Using Stories
Module code: EN2070
Module convenor: Dr. Jonathan Taylor
Aims
This creative writing module explores some of the ways in which writers can discover, recover, and explore materials, ideas, and narratives in the wider world, and use and reshape them into effective creative pieces. It encourages students to develop their own creative writing research methods, and then to employ those methods in the construction of original writing in multiple forms and genres. In this way, it aims to enhance both the students’ research and writing skills.
Topics covered
This module covers several topics, all of which concern the relationship between the workshop and materials, ideas, and narratives in the wider world.

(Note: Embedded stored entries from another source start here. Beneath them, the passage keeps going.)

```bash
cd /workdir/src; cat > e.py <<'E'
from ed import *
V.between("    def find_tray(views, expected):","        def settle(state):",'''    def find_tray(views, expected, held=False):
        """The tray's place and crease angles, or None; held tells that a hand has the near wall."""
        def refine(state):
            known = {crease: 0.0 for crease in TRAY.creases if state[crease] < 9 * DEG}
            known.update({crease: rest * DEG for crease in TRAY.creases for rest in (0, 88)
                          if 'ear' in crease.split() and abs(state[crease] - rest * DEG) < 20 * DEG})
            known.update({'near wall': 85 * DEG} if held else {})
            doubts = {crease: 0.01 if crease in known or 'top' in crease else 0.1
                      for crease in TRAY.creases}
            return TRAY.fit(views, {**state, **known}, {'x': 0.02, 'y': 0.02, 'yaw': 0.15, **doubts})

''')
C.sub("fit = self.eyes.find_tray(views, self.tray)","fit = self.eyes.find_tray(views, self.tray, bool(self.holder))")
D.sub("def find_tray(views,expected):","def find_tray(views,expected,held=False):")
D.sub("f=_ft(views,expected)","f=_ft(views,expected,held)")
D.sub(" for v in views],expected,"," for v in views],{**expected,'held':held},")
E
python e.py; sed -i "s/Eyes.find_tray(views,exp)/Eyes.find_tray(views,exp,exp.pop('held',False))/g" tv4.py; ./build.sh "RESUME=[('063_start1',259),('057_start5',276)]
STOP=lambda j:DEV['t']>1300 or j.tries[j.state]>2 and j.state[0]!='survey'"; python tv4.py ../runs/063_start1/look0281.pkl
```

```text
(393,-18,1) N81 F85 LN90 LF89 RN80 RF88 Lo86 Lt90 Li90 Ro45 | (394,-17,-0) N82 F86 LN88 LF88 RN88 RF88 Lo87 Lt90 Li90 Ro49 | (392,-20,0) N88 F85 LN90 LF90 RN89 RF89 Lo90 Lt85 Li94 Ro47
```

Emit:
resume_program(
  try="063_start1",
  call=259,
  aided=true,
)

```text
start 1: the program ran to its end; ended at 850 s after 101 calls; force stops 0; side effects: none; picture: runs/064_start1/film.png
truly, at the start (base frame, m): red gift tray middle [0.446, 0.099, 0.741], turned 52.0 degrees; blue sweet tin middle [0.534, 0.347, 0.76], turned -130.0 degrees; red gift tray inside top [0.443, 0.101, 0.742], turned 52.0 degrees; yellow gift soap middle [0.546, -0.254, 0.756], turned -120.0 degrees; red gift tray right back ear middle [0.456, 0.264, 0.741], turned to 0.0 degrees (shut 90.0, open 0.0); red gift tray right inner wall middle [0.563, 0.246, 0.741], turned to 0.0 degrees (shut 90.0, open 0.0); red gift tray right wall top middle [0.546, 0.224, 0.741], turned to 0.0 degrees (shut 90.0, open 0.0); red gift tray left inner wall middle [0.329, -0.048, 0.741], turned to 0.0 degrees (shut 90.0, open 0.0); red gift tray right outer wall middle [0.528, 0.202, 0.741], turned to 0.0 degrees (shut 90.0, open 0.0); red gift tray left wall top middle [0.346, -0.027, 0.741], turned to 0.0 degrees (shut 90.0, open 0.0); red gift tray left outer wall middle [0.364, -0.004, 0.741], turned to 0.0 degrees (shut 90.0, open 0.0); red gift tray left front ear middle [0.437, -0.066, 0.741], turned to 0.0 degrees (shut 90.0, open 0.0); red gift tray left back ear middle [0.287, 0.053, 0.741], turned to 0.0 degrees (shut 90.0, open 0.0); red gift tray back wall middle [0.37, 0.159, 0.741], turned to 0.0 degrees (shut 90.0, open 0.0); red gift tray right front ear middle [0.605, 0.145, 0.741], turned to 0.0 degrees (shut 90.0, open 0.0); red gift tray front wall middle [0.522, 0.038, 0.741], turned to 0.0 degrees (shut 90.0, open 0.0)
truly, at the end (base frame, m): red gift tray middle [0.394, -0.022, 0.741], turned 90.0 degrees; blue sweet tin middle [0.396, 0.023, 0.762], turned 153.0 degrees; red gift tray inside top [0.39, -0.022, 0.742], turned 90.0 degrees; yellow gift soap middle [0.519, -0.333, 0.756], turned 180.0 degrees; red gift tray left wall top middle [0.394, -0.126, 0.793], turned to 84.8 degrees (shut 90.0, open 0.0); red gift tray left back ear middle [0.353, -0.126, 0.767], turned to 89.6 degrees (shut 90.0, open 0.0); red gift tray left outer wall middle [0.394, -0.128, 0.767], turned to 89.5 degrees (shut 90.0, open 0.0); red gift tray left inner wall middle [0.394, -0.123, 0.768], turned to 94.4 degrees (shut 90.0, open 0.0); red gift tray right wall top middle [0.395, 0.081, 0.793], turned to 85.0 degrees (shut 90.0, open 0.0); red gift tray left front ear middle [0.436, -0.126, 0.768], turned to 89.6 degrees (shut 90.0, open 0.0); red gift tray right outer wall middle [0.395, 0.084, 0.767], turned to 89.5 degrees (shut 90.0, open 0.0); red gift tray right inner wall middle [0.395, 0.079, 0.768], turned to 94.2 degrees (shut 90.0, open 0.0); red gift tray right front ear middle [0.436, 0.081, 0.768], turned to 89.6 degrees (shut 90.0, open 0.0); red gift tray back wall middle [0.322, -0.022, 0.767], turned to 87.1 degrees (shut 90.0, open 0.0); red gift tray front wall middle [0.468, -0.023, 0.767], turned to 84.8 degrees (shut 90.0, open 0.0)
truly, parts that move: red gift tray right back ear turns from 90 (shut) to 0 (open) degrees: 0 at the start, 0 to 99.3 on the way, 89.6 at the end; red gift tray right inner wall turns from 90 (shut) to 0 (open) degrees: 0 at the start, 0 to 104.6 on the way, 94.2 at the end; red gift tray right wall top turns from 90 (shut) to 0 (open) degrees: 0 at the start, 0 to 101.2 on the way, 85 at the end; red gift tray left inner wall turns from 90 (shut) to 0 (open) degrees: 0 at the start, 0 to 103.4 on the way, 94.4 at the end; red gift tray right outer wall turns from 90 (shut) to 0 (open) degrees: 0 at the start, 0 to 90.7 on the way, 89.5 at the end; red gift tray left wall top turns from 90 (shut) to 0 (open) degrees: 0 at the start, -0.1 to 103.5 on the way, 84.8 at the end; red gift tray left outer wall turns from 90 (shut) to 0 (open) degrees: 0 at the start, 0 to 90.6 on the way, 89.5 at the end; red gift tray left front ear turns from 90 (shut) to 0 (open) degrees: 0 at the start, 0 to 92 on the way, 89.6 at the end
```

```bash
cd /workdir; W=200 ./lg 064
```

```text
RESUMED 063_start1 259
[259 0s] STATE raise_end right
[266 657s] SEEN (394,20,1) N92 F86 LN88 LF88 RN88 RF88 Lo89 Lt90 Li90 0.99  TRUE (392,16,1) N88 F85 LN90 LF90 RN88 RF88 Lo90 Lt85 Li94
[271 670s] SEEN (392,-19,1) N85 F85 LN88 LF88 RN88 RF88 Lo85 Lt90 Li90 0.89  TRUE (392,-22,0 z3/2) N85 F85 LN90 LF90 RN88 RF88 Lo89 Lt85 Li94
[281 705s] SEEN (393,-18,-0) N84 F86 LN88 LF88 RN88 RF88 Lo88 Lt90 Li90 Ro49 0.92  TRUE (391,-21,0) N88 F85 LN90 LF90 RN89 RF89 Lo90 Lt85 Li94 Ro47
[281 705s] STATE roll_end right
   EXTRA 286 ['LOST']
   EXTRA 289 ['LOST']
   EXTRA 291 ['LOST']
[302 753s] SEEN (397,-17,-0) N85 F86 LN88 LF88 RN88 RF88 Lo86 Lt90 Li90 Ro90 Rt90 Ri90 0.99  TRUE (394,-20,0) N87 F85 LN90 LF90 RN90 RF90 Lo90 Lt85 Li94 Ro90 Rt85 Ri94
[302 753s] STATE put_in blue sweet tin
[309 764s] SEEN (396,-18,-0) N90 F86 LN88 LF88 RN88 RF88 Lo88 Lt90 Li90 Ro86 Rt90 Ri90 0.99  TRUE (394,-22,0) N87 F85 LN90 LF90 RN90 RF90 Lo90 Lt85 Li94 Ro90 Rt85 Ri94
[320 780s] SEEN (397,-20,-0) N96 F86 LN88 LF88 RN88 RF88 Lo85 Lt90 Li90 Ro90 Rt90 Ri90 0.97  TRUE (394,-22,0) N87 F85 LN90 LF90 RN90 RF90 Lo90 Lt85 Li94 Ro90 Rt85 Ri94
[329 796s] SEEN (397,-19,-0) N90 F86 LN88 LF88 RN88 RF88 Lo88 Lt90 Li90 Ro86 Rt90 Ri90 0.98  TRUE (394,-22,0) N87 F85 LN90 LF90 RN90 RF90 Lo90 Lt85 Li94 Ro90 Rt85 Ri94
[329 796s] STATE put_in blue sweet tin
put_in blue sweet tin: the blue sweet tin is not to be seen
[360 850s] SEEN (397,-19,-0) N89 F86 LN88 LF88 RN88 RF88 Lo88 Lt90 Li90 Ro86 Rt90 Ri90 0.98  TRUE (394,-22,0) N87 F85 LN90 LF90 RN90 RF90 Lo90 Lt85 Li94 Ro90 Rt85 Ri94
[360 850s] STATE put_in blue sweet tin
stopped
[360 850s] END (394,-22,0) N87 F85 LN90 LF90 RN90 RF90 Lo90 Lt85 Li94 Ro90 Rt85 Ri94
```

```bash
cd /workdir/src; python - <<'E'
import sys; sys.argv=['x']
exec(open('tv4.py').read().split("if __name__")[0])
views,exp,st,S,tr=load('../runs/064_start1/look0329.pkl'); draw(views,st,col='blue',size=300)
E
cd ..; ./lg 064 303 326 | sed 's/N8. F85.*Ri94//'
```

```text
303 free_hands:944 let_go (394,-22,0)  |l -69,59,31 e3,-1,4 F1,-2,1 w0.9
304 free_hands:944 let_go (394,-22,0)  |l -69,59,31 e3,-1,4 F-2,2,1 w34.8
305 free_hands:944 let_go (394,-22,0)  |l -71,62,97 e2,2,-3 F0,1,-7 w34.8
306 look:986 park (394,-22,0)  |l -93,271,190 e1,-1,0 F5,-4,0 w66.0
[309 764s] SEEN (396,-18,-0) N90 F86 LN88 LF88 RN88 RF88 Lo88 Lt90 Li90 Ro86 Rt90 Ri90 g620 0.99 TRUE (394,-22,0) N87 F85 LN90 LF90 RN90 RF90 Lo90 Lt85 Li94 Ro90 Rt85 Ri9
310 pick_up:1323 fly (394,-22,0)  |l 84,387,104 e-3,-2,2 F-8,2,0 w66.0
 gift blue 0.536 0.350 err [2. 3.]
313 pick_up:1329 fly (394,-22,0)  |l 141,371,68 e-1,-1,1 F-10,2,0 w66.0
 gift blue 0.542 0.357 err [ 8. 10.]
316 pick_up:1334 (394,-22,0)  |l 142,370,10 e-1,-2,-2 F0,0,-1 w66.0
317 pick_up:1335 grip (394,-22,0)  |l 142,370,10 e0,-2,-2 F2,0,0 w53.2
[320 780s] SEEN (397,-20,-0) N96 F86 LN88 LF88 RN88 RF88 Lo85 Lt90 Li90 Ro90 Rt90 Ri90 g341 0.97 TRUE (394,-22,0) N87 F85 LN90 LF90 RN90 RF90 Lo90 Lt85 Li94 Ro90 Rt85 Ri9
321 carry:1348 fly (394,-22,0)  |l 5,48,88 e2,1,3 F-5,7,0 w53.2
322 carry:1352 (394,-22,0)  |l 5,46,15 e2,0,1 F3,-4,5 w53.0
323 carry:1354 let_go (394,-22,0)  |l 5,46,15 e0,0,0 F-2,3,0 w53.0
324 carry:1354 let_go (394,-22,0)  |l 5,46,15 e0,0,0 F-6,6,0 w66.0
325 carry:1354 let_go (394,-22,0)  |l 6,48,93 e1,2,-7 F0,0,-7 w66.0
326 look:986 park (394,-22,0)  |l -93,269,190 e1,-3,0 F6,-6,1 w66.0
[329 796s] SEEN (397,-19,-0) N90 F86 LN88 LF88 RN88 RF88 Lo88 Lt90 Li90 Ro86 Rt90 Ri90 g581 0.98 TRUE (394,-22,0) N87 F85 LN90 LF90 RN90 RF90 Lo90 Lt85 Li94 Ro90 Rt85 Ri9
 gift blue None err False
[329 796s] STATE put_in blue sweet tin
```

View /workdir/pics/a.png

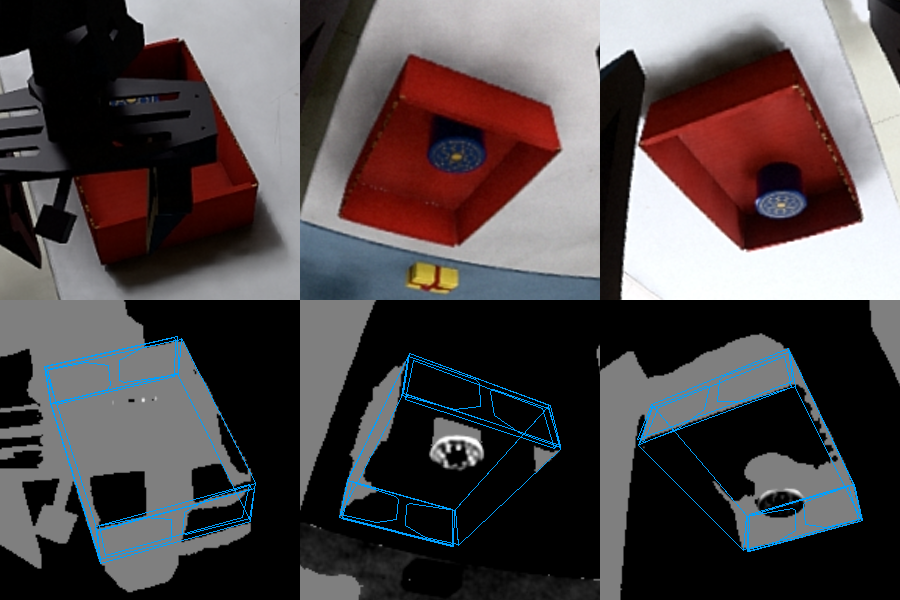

• Using historical stories
• Using place-based subject-matter
• Using other art-forms
• Using scientific concepts
• Using libraries and museums
Forms and genres covered in the creative exploration of these topics may include:
• Fiction and historical fiction
• Creative nonfiction
• Scriptwriting
• Poetry (including ekphrastic and found)
• Site-specific writing
• Speculative fiction
As well as practical creative writing exercises, students will be encouraged to think critically and reflectively about the topics covered.
Learning
The module will be delivered in ten weekly lectures and ten weekly seminars. Lectures may include discussions of relevant craft issues, techniques, genres, and research methods; talks by established writers in the School of English discussing their own practice in using research to construct creative work; presentations on particular research topics by invited experts; screenings; and readings and discussions by visiting writers. Seminars may consist of creative writing workshop exercises, feedback sessions, exploration of particular subjects relating to writing craft and research topics, mini-lectures on particular research topics, and discussions of reflective and critical work.
All students will be assigned into an Autonomous Learning Group (ALG). Each small group of students will decide on the location for a field visit (vetted by the tutor), undertake the visit (as a group or individually), and meet to discuss the material gathered before individually using that material to construct a creative work in their chosen form. Students will also keep a writing journal.
After completing this module, students will be able to:
• Effectively formulate creative ideas from research conducted in the wider world
• Evaluate and select which genre will prove most effective to realise the creative idea
• Construct creative work in a variety of different genres using that research
• Apply craft skills learned on previous modules and this one in the construction of that creative work
• Critically and constructively evaluate the success of such research in creative practice
• Write in different forms, genres, and contexts
• Effectively communicate ideas through different kinds of narratives
• Reflect critically on their work
Assessment
There are two elements to the assessment.
• Creative work: 3,000 words or equivalent, depending on form, using a particular piece of specified research in any accepted creative writing form (poetry, prose, narrative nonfiction, script, or drama); this will form 70% of the module mark.
• Reflective commentary: 1,000 words explaining how the research was used and the technical/craft issues raised in doing so; this will form 30% of the module mark.